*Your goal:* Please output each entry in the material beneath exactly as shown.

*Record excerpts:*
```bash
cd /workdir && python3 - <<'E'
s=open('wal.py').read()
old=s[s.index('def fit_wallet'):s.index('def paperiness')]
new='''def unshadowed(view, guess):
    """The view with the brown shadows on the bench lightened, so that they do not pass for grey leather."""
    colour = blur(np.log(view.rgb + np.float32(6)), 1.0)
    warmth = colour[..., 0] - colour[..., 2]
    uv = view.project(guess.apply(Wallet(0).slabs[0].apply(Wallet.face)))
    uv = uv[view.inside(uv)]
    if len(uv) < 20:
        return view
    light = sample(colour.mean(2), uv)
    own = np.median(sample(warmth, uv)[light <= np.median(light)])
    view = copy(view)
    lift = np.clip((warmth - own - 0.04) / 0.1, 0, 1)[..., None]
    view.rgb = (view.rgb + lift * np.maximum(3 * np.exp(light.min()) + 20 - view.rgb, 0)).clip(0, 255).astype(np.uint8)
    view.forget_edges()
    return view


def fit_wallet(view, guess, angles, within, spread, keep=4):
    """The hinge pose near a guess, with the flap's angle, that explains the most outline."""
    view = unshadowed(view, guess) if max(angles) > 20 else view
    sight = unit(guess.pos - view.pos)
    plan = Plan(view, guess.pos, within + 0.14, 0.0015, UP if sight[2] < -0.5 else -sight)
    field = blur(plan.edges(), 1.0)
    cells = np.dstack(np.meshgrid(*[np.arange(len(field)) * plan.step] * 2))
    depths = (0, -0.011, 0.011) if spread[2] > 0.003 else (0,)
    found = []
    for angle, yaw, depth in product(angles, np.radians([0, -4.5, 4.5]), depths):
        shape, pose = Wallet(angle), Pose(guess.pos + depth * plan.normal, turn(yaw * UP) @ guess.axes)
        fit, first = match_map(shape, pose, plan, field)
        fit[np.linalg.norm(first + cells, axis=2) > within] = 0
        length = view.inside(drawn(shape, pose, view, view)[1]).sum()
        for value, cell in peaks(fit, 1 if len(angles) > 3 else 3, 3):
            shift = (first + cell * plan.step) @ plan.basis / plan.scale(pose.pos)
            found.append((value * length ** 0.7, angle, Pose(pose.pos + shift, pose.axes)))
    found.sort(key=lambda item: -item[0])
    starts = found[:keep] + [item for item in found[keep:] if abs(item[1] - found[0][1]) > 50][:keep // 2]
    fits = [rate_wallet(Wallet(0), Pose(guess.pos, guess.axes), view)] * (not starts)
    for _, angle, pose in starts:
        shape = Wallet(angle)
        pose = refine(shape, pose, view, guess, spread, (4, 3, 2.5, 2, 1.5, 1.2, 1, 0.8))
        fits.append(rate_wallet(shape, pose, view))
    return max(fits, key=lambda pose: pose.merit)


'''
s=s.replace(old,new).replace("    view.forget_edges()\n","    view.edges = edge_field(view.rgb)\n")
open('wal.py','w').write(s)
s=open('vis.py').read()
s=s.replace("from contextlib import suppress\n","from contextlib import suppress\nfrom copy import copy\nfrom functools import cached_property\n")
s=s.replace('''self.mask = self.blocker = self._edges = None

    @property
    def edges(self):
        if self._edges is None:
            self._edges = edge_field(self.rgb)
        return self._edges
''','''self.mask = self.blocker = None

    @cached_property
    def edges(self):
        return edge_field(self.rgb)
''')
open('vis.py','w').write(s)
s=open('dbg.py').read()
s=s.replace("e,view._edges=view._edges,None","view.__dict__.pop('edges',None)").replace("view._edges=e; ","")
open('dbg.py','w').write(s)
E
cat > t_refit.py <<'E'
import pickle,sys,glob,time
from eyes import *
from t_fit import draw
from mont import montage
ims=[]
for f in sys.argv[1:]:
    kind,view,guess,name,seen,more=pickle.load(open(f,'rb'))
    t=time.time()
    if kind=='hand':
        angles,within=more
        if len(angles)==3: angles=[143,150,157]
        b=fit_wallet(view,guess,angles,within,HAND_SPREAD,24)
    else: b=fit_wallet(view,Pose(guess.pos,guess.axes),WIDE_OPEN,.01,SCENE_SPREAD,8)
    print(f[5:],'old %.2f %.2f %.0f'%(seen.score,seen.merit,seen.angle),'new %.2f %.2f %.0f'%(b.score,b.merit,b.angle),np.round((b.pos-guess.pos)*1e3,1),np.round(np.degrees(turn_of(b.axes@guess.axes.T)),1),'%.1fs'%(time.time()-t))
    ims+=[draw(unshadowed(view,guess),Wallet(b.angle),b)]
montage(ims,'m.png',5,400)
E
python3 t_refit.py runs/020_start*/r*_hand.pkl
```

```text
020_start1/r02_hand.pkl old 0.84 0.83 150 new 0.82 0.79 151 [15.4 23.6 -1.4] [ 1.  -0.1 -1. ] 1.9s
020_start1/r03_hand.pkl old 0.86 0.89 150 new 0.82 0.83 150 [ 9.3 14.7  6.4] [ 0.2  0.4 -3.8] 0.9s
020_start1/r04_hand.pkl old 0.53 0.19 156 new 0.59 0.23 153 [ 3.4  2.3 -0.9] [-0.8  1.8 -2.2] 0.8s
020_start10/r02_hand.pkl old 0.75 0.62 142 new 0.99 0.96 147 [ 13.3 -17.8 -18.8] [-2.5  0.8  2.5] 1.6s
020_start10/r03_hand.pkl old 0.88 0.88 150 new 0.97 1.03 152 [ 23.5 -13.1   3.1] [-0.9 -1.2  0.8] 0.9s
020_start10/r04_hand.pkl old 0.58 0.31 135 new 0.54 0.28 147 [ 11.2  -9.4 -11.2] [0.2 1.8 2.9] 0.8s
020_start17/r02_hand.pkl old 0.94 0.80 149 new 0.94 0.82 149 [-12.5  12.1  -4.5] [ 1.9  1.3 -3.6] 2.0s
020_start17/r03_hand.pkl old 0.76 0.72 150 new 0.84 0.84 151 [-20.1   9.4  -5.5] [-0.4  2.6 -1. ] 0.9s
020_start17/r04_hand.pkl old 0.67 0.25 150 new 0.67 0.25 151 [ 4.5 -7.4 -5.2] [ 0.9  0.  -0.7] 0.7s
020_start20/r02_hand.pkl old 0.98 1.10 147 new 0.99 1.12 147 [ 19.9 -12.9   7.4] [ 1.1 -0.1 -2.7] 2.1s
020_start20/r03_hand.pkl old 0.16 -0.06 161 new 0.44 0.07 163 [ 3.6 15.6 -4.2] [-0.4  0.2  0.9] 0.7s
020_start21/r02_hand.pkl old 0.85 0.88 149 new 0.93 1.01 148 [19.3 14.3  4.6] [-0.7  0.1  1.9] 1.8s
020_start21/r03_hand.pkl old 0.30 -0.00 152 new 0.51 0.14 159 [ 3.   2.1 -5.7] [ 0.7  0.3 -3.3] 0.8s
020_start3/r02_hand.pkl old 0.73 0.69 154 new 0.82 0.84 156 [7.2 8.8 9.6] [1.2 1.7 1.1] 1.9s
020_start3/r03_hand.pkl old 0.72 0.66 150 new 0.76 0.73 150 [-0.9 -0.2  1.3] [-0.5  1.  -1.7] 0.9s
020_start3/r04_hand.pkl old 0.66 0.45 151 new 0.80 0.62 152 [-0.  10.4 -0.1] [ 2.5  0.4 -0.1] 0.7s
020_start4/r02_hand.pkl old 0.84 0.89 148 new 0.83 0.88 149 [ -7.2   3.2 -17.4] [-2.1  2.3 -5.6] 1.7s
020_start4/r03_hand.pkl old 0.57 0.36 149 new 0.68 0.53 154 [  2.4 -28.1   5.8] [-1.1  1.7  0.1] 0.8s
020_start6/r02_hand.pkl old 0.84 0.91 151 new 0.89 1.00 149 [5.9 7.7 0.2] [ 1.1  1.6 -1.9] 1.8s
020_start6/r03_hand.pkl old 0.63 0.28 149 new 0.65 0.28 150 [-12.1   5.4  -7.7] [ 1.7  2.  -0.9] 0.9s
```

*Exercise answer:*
```bash
cd /workdir && python3 - <<'E'
s=open('wal.py').read()
old=s[s.index('def fit_wallet'):s.index('def paperiness')]
new='''def unshadowed(view, guess):
    """The view with the brown shadows on the bench lightened, so that they do not pass for grey leather."""
    colour = blur(np.log(view.rgb + np.float32(6)), 1.0)
    warmth = colour[..., 0] - colour[..., 2]
    uv = view.project(guess.apply(Wallet(0).slabs[0].apply(Wallet.face)))
    uv = uv[view.inside(uv)]
    if len(uv) < 20:
        return view
    light = sample(colour.mean(2), uv)
    own = np.median(sample(warmth, uv)[light <= np.median(light)])
    view = copy(view)
    lift = np.clip((warmth - own - 0.04) / 0.1, 0, 1)[..., None]
    view.rgb = (view.rgb + lift * np.maximum(3 * np.exp(light.min()) + 20 - view.rgb, 0)).clip(0, 255).astype(np.uint8)
    view.forget_edges()
    return view


def fit_wallet(view, guess, angles, within, spread, keep=4):
    """The hinge pose near a guess, with the flap's angle, that explains the most outline."""
    view = unshadowed(view, guess) if max(angles) > 20 else view
    sight = unit(guess.pos - view.pos)
    plan = Plan(view, guess.pos, within + 0.14, 0.0015, UP if sight[2] < -0.5 else -sight)
    field = blur(plan.edges(), 1.0)
    cells = np.dstack(np.meshgrid(*[np.arange(len(field)) * plan.step] * 2))
    depths = (0, -0.011, 0.011) if spread[2] > 0.003 else (0,)
    found = []
    for angle, yaw, depth in product(angles, np.radians([0, -4.5, 4.5]), depths):
        shape, pose = Wallet(angle), Pose(guess.pos + depth * plan.normal, turn(yaw * UP) @ guess.axes)
        fit, first = match_map(shape, pose, plan, field)
        fit[np.linalg.norm(first + cells, axis=2) > within] = 0
        length = view.inside(drawn(shape, pose, view, view)[1]).sum()
        for value, cell in peaks(fit, 1 if len(angles) > 3 else 3, 3):
            shift = (first + cell * plan.step) @ plan.basis / plan.scale(pose.pos)
            found.append((value * length ** 0.7, angle, Pose(pose.pos + shift, pose.axes)))
    found.sort(key=lambda item: -item[0])
    starts = found[:keep] + [item for item in found[keep:] if abs(item[1] - found[0][1]) > 50][:keep // 2]
    fits = [rate_wallet(Wallet(0), Pose(guess.pos, guess.axes), view)] * (not starts)
    for _, angle, pose in starts:
        shape = Wallet(angle)
        pose = refine(shape, pose, view, guess, spread, (4, 3, 2.5, 2, 1.5, 1.2, 1, 0.8))
        fits.append(rate_wallet(shape, pose, view))
    return max(fits, key=lambda pose: pose.merit)


'''
s=s.replace(old,new).replace("    view.forget_edges()\n","    view.edges = edge_field(view.rgb)\n")
open('wal.py','w').write(s)
s=open('vis.py').read()
s=s.replace("from contextlib import suppress\n","from contextlib import suppress\nfrom copy import copy\nfrom functools import cached_property\n")
s=s.replace('''self.mask = self.blocker = self._edges = None

    @property
    def edges(self):
        if self._edges is None:
            self._edges = edge_field(self.rgb)
        return self._edges
''','''self.mask = self.blocker = None

    @cached_property
    def edges(self):
        return edge_field(self.rgb)
''')
open('vis.py','w').write(s)
s=open('dbg.py').read()
s=s.replace("e,view._edges=view._edges,None","view.__dict__.pop('edges',None)").replace("view._edges=e; ","")
open('dbg.py','w').write(s)
E
cat > t_refit.py <<'E'
import pickle,sys,glob,time
from eyes import *
from t_fit import draw
from mont import montage
ims=[]
for f in sys.argv[1:]:
    kind,view,guess,name,seen,more=pickle.load(open(f,'rb'))
    t=time.time()
    if kind=='hand':
        angles,within=more
        if len(angles)==3: angles=[143,150,157]
        b=fit_wallet(view,guess,angles,within,HAND_SPREAD,24)
    else: b=fit_wallet(view,Pose(guess.pos,guess.axes),WIDE_OPEN,.01,SCENE_SPREAD,8)
    print(f[5:],'old %.2f %.2f %.0f'%(seen.score,seen.merit,seen.angle),'new %.2f %.2f %.0f'%(b.score,b.merit,b.angle),np.round((b.pos-guess.pos)*1e3,1),np.round(np.degrees(turn_of(b.axes@guess.axes.T)),1),'%.1fs'%(time.time()-t))
    ims+=[draw(unshadowed(view,guess),Wallet(b.angle),b)]
montage(ims,'m.png',5,400)
E
python3 t_refit.py runs/020_start*/r*_hand.pkl
```

```text
020_start1/r02_hand.pkl old 0.84 0.83 150 new 0.82 0.79 151 [15.4 23.6 -1.4] [ 1.  -0.1 -1. ] 1.9s
020_start1/r03_hand.pkl old 0.86 0.89 150 new 0.82 0.83 150 [ 9.3 14.7  6.4] [ 0.2  0.4 -3.8] 0.9s
020_start1/r04_hand.pkl old 0.53 0.19 156 new 0.59 0.23 153 [ 3.4  2.3 -0.9] [-0.8  1.8 -2.2] 0.8s
020_start10/r02_hand.pkl old 0.75 0.62 142 new 0.99 0.96 147 [ 13.3 -17.8 -18.8] [-2.5  0.8  2.5] 1.6s
020_start10/r03_hand.pkl old 0.88 0.88 150 new 0.97 1.03 152 [ 23.5 -13.1   3.1] [-0.9 -1.2  0.8] 0.9s
020_start10/r04_hand.pkl old 0.58 0.31 135 new 0.54 0.28 147 [ 11.2  -9.4 -11.2] [0.2 1.8 2.9] 0.8s
020_start17/r02_hand.pkl old 0.94 0.80 149 new 0.94 0.82 149 [-12.5  12.1  -4.5] [ 1.9  1.3 -3.6] 2.0s
020_start17/r03_hand.pkl old 0.76 0.72 150 new 0.84 0.84 151 [-20.1   9.4  -5.5] [-0.4  2.6 -1. ] 0.9s
020_start17/r04_hand.pkl old 0.67 0.25 150 new 0.67 0.25 151 [ 4.5 -7.4 -5.2] [ 0.9  0.  -0.7] 0.7s
020_start20/r02_hand.pkl old 0.98 1.10 147 new 0.99 1.12 147 [ 19.9 -12.9   7.4] [ 1.1 -0.1 -2.7] 2.1s
020_start20/r03_hand.pkl old 0.16 -0.06 161 new 0.44 0.07 163 [ 3.6 15.6 -4.2] [-0.4  0.2  0.9] 0.7s
020_start21/r02_hand.pkl old 0.85 0.88 149 new 0.93 1.01 148 [19.3 14.3  4.6] [-0.7  0.1  1.9] 1.8s
020_start21/r03_hand.pkl old 0.30 -0.00 152 new 0.51 0.14 159 [ 3.   2.1 -5.7] [ 0.7  0.3 -3.3] 0.8s
020_start3/r02_hand.pkl old 0.73 0.69 154 new 0.82 0.84 156 [7.2 8.8 9.6] [1.2 1.7 1.1] 1.9s
020_start3/r03_hand.pkl old 0.72 0.66 150 new 0.76 0.73 150 [-0.9 -0.2  1.3] [-0.5  1.  -1.7] 0.9s
020_start3/r04_hand.pkl old 0.66 0.45 151 new 0.80 0.62 152 [-0.  10.4 -0.1] [ 2.5  0.4 -0.1] 0.7s
020_start4/r02_hand.pkl old 0.84 0.89 148 new 0.83 0.88 149 [ -7.2   3.2 -17.4] [-2.1  2.3 -5.6] 1.7s
020_start4/r03_hand.pkl old 0.57 0.36 149 new 0.68 0.53 154 [  2.4 -28.1   5.8] [-1.1  1.7  0.1] 0.8s
020_start6/r02_hand.pkl old 0.84 0.91 151 new 0.89 1.00 149 [5.9 7.7 0.2] [ 1.1  1.6 -1.9] 1.8s
020_start6/r03_hand.pkl old 0.63 0.28 149 new 0.65 0.28 150 [-12.1   5.4  -7.7] [ 1.7  2.  -0.9] 0.9s
```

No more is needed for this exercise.